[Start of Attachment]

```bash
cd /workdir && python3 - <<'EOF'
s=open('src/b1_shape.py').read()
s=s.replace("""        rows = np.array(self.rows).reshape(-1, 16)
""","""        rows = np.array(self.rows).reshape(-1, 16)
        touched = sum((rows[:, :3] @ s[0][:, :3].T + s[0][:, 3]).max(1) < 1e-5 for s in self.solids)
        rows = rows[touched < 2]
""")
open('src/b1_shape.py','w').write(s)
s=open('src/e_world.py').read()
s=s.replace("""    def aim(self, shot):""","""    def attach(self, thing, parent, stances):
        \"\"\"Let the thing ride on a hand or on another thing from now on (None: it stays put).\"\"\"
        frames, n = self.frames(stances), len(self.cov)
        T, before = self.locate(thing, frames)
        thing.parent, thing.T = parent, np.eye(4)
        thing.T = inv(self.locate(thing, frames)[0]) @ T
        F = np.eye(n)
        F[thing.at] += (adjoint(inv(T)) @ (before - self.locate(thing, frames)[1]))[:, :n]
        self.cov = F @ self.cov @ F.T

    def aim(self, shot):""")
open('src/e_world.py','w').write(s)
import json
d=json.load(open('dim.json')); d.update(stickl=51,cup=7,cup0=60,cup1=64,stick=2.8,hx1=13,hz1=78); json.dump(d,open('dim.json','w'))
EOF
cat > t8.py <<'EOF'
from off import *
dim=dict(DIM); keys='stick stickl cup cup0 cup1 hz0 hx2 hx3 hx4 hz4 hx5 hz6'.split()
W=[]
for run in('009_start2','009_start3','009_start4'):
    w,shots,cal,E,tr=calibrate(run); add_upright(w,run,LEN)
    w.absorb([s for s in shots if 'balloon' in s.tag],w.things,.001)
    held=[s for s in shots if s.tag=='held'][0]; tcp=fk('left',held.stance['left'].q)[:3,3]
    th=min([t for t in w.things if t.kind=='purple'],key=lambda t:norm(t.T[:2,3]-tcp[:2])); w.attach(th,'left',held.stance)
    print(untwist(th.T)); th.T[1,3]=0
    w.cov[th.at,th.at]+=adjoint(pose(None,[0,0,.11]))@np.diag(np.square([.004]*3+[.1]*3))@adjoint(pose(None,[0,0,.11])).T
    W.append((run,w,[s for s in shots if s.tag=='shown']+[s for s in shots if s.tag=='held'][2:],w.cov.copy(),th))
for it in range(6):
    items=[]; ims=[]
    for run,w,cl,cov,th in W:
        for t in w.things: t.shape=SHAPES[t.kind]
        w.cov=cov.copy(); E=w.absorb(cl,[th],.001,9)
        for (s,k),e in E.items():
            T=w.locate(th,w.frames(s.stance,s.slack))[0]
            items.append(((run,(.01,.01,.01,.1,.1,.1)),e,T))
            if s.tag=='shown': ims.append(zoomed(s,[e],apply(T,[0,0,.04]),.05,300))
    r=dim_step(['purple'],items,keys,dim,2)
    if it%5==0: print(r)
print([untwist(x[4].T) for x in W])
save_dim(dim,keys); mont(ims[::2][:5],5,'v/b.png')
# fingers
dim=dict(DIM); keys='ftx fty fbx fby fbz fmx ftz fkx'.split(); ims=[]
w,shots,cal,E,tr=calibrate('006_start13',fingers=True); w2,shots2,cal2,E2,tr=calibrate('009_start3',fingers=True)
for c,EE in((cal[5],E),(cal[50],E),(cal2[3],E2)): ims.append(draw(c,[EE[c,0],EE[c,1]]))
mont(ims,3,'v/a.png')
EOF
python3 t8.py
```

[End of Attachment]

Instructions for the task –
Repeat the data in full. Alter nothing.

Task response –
```bash
cd /workdir && python3 - <<'EOF'
s=open('src/b1_shape.py').read()
s=s.replace("""        rows = np.array(self.rows).reshape(-1, 16)
""","""        rows = np.array(self.rows).reshape(-1, 16)
        touched = sum((rows[:, :3] @ s[0][:, :3].T + s[0][:, 3]).max(1) < 1e-5 for s in self.solids)
        rows = rows[touched < 2]
""")
open('src/b1_shape.py','w').write(s)
s=open('src/e_world.py').read()
s=s.replace("""    def aim(self, shot):""","""    def attach(self, thing, parent, stances):
        \"\"\"Let the thing ride on a hand or on another thing from now on (None: it stays put).\"\"\"
        frames, n = self.frames(stances), len(self.cov)
        T, before = self.locate(thing, frames)
        thing.parent, thing.T = parent, np.eye(4)
        thing.T = inv(self.locate(thing, frames)[0]) @ T
        F = np.eye(n)
        F[thing.at] += (adjoint(inv(T)) @ (before - self.locate(thing, frames)[1]))[:, :n]
        self.cov = F @ self.cov @ F.T

    def aim(self, shot):""")
open('src/e_world.py','w').write(s)
import json
d=json.load(open('dim.json')); d.update(stickl=51,cup=7,cup0=60,cup1=64,stick=2.8,hx1=13,hz1=78); json.dump(d,open('dim.json','w'))
EOF
cat > t8.py <<'EOF'
from off import *
dim=dict(DIM); keys='stick stickl cup cup0 cup1 hz0 hx2 hx3 hx4 hz4 hx5 hz6'.split()
W=[]
for run in('009_start2','009_start3','009_start4'):
    w,shots,cal,E,tr=calibrate(run); add_upright(w,run,LEN)
    w.absorb([s for s in shots if 'balloon' in s.tag],w.things,.001)
    held=[s for s in shots if s.tag=='held'][0]; tcp=fk('left',held.stance['left'].q)[:3,3]
    th=min([t for t in w.things if t.kind=='purple'],key=lambda t:norm(t.T[:2,3]-tcp[:2])); w.attach(th,'left',held.stance)
    print(untwist(th.T)); th.T[1,3]=0
    w.cov[th.at,th.at]+=adjoint(pose(None,[0,0,.11]))@np.diag(np.square([.004]*3+[.1]*3))@adjoint(pose(None,[0,0,.11])).T
    W.append((run,w,[s for s in shots if s.tag=='shown']+[s for s in shots if s.tag=='held'][2:],w.cov.copy(),th))
for it in range(6):
    items=[]; ims=[]
    for run,w,cl,cov,th in W:
        for t in w.things: t.shape=SHAPES[t.kind]
        w.cov=cov.copy(); E=w.absorb(cl,[th],.001,9)
        for (s,k),e in E.items():
            T=w.locate(th,w.frames(s.stance,s.slack))[0]
            items.append(((run,(.01,.01,.01,.1,.1,.1)),e,T))
            if s.tag=='shown': ims.append(zoomed(s,[e],apply(T,[0,0,.04]),.05,300))
    r=dim_step(['purple'],items,keys,dim,2)
    if it%5==0: print(r)
print([untwist(x[4].T) for x in W])
save_dim(dim,keys); mont(ims[::2][:5],5,'v/b.png')
# fingers
dim=dict(DIM); keys='ftx fty fbx fby fbz fmx ftz fkx'.split(); ims=[]
w,shots,cal,E,tr=calibrate('006_start13',fingers=True); w2,shots2,cal2,E2,tr=calibrate('009_start3',fingers=True)
for c,EE in((cal[5],E),(cal[50],E),(cal2[3],E2)): ims.append(draw(c,[EE[c,0],EE[c,1]]))
mont(ims,3,'v/a.png')
EOF
python3 t8.py
```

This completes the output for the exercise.